Между Навью и Явью. Семя зла - стр. 24
– Входи, кам. Выпей кумыс, подумай, и скажи – зачем наш хакан Бору прислал ко мне искинчи8 с призывом явиться в кагал?
Караман принял медную чашу из рук своего хана, с наслаждением её осушил, пряча довольную улыбку, и ответил:
– Не тревожься, Ильбег-хан, Тенгри обнимает весь мир. Что видит Тенгир, вижу и я. До хакана долетела твоя слава, он получил твои дары. Наш Бору молод, но не глуп. Ему нужны верные союзники и ты – один из вернейших. Вели собрать ещё даров, отдай даже то, что отдавать не хочется, и ты получишь много больше! Пусть нас не сопровождают те, кто был в походе на Сугдею, но другие воины, закалённые в битвах. Ни к чему напоминать хакану о поражении. Не надевай лучшей одежды, – продолжил кам, покосившись на расшитый шёлк Ильбегова халата, – а самый хороший клинок принеси хакану в дар, вместе со своей верностью и всеми воинами, жёнами, шатрами и скотом нашего рода. Сделай так, и ты увидишь, как высоко может подняться Ор ат.
Ильбег-хан нахмурился, пожевал кончик пегого уса и криво улыбнулся. Шрам на щеке омертвил мышцы, и теперь любое проявление его настроений можно было истолковать двояко.
– Отчего, скажи мне, Караман, отчего я годами не замечал, что ты билиглиг9-кам? Если я поступлю по твоему совету, не оставит ли хакан себе моих воинов, жён, шатры и скот?
– Я всего лишь слушаю голос Тенгри, мой хан, – с поклоном ответил кам, – Тенгир говорит, что хакану нужна только верность твоего рода, а как ещё ты можешь её доказать?

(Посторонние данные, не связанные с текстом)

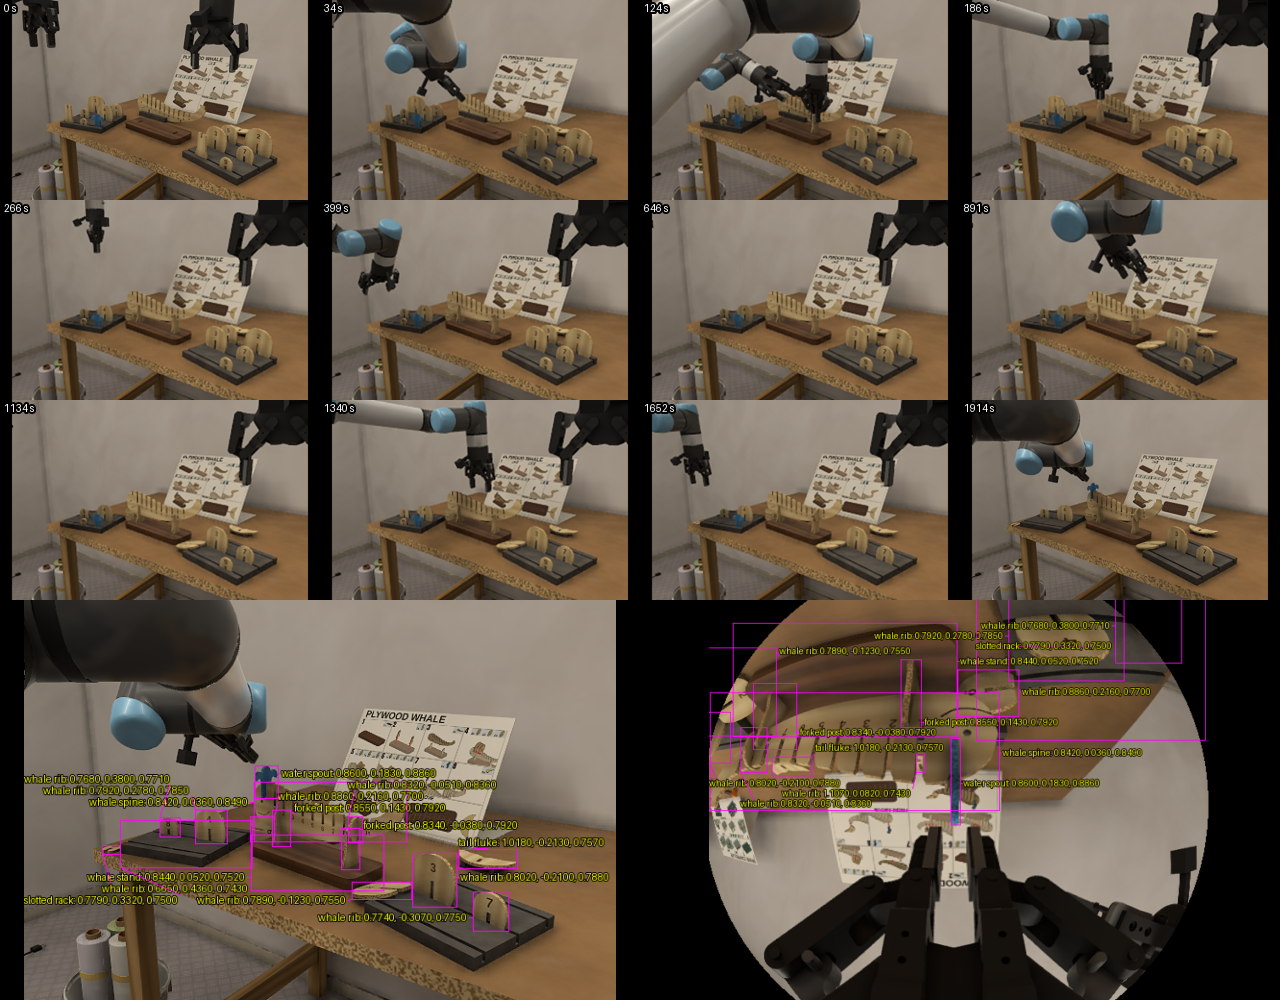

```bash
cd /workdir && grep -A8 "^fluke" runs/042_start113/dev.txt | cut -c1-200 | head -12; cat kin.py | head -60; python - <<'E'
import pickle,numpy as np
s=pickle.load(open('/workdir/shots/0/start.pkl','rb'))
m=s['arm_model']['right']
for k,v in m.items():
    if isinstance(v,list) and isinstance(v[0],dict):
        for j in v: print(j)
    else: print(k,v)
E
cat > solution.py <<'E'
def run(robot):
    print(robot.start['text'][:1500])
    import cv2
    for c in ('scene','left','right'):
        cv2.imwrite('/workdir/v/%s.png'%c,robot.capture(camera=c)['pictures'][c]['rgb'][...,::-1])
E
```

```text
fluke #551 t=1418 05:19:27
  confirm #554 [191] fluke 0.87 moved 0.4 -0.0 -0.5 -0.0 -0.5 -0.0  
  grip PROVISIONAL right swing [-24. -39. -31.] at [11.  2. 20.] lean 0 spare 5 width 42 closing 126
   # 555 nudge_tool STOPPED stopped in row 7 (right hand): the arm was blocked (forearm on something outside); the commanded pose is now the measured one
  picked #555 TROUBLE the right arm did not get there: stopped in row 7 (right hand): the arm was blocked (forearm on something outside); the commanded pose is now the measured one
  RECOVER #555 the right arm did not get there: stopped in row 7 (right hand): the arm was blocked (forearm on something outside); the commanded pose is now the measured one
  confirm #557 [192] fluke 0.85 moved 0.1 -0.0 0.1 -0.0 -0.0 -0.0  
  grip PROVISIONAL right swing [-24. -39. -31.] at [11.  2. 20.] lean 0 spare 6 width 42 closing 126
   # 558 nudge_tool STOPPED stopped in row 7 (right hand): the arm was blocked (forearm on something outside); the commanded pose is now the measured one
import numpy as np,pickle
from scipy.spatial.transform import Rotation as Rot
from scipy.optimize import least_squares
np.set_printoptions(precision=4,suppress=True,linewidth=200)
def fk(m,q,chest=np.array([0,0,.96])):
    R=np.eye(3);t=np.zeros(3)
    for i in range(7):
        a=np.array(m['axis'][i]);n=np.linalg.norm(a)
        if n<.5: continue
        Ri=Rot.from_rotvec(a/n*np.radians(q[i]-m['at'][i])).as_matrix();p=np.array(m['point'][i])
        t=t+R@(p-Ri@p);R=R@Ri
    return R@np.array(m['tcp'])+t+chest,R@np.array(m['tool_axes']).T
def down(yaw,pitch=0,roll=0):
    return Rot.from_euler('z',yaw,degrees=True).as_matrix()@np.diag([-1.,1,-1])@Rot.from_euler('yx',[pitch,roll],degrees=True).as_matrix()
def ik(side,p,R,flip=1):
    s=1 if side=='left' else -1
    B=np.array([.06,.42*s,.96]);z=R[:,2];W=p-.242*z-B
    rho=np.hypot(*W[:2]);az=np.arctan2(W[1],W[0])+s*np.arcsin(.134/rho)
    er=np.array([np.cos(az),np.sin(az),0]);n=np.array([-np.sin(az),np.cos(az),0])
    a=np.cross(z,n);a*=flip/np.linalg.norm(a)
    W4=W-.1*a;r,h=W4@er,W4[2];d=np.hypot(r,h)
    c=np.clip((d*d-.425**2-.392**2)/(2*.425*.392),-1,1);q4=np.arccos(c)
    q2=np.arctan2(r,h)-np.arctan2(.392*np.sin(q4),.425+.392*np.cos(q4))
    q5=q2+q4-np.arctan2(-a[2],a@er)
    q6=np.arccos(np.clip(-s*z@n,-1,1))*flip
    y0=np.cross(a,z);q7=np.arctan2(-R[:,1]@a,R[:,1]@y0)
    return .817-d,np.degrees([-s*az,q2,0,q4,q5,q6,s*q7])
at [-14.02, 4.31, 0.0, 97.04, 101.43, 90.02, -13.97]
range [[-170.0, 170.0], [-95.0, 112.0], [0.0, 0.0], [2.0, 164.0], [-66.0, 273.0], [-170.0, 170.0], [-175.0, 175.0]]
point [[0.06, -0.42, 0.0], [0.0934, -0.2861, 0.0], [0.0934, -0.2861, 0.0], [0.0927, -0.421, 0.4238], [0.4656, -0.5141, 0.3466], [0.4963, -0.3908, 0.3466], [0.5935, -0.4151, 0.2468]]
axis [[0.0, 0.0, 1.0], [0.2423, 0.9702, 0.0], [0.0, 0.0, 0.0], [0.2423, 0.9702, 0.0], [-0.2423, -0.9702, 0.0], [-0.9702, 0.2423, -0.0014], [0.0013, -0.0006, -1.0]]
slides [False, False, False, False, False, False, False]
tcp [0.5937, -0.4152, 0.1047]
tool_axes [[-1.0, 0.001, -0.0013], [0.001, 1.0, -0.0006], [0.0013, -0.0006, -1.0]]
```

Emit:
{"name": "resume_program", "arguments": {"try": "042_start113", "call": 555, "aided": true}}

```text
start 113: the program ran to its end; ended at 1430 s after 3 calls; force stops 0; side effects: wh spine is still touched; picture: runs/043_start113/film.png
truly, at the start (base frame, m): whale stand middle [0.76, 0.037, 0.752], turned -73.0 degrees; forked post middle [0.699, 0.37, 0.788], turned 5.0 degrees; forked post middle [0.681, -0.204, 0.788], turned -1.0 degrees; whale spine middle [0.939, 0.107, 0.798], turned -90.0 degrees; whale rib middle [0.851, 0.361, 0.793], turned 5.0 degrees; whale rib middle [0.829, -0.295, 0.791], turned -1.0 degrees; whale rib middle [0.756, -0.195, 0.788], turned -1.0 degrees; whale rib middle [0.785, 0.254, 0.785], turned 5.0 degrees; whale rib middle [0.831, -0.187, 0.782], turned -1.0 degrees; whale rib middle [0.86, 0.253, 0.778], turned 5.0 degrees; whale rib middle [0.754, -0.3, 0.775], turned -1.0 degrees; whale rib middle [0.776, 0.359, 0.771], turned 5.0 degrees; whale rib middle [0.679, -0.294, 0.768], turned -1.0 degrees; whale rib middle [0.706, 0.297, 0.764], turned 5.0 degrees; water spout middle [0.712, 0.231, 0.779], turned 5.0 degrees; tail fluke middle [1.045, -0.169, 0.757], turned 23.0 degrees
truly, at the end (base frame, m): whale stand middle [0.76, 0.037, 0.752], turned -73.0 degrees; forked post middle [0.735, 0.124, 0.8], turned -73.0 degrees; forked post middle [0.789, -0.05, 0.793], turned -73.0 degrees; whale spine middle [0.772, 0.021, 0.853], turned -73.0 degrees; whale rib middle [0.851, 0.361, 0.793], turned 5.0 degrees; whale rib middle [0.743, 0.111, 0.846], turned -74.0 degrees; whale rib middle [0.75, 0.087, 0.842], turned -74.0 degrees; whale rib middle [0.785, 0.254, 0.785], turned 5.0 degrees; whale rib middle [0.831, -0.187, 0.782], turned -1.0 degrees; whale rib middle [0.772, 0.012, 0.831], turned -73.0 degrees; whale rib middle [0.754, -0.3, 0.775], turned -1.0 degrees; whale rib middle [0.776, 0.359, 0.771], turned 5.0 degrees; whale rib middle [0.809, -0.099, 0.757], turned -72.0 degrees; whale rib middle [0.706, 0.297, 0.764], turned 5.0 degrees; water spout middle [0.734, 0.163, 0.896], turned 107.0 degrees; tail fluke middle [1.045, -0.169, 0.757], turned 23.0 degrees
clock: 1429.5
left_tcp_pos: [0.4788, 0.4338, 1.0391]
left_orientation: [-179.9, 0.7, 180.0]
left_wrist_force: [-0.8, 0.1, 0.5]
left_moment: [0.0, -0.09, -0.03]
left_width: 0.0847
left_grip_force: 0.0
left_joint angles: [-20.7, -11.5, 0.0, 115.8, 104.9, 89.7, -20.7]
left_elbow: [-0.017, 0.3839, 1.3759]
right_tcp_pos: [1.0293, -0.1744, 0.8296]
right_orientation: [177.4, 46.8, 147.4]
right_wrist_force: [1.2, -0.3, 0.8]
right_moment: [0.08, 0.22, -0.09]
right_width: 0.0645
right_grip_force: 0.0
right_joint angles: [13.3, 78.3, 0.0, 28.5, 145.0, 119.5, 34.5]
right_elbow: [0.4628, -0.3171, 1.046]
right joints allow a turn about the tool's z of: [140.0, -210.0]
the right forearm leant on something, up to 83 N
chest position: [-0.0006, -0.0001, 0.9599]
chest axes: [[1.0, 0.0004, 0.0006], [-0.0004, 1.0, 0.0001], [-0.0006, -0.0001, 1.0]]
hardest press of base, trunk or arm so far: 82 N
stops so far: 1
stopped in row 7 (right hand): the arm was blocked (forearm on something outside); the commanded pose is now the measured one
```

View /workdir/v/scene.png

– Хорошо, кам. Собирайся в дорогу.
Караман был уверен, что эта беседа с Ильбегом – последняя. Из кагала он возвращаться не собирался.
***
Лесок вокруг хутора, обожжённого набегом, давно скрылся из глаз. Перелески сменились кустарниками, а потом и те исчезли. Теперь степь развернулась перед ними во всей своей необъятности. Солнце падало за её недостижимый край, проливая в темнеющее небо кровавые слёзы. Красная зарница обещала завтрашний жар. Волшан отдохнул сам и дал отдохнуть коню, но пора было продолжить путь. Ночь – лучшее время разминуться с дозорными отрядами печенегов. Он разделся, подставляя обнажённую грудь прохладному ветру. Ильк перестал жевать и всхрапнул, прижав уши.
– Думал, что я всю дорогу буду трястись в жёстком седле? – ухмыльнувшись, спросил Волшан. Разговаривать с Ильком незаметно вошло в привычку. Какая-никакая, а компания.
В ответ жеребец фыркнул и снова потянулся за травой. После резни на хуторе он совсем перестал бояться, казалось, что Ильку даже нравится, когда Волшан принимает облик зверя. Может сообразил, что тогда Волшан не будет трястись на его спине? Умный конь. Упаковав одежду и проверив, хорошо ли держится у седла торба, Волшан отступил на пару шагов и обратился. Потянулся длинным волчьим телом, далеко отставляя передние лапы и вспарывая дёрн когтями. Поднял башку, поймал носом отчётливую волну запахов – дыма, скота, железа, крови, конского пота и немытых человеческих тел – и потрусил за ним вслед. Под подушками на лапах дрогнула земля, когда следом двинулся Ильк. Как две тёмных ладьи, огромный волк и вороной жеребец бок о бок разрезали грудью высокие травы, скользя в безбрежном ковыльном море.